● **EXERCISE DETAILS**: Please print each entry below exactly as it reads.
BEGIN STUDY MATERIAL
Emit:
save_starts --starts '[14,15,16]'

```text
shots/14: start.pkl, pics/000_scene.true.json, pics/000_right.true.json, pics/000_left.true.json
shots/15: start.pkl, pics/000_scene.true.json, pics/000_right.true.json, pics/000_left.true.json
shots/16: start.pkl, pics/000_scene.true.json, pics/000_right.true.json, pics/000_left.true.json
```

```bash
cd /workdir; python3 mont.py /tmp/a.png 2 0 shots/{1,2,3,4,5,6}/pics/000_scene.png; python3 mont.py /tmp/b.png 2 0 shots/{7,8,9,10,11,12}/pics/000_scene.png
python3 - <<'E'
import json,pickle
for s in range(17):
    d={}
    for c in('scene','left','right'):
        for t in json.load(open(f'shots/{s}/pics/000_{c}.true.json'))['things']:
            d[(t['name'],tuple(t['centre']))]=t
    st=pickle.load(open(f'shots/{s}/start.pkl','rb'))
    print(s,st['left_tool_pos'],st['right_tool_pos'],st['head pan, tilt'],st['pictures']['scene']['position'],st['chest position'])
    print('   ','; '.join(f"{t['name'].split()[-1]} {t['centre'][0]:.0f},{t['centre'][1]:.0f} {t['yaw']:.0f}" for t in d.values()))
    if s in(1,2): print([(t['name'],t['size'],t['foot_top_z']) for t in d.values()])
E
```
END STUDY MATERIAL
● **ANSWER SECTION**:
Emit:
save_starts --starts '[14,15,16]'

```text
shots/14: start.pkl, pics/000_scene.true.json, pics/000_right.true.json, pics/000_left.true.json
shots/15: start.pkl, pics/000_scene.true.json, pics/000_right.true.json, pics/000_left.true.json
shots/16: start.pkl, pics/000_scene.true.json, pics/000_right.true.json, pics/000_left.true.json
```

```bash
cd /workdir; python3 mont.py /tmp/a.png 2 0 shots/{1,2,3,4,5,6}/pics/000_scene.png; python3 mont.py /tmp/b.png 2 0 shots/{7,8,9,10,11,12}/pics/000_scene.png
python3 - <<'E'
import json,pickle
for s in range(17):
    d={}
    for c in('scene','left','right'):
        for t in json.load(open(f'shots/{s}/pics/000_{c}.true.json'))['things']:
            d[(t['name'],tuple(t['centre']))]=t
    st=pickle.load(open(f'shots/{s}/start.pkl','rb'))
    print(s,st['left_tool_pos'],st['right_tool_pos'],st['head pan, tilt'],st['pictures']['scene']['position'],st['chest position'])
    print('   ','; '.join(f"{t['name'].split()[-1]} {t['centre'][0]:.0f},{t['centre'][1]:.0f} {t['yaw']:.0f}" for t in d.values()))
    if s in(1,2): print([(t['name'],t['size'],t['foot_top_z']) for t in d.values()])
E
```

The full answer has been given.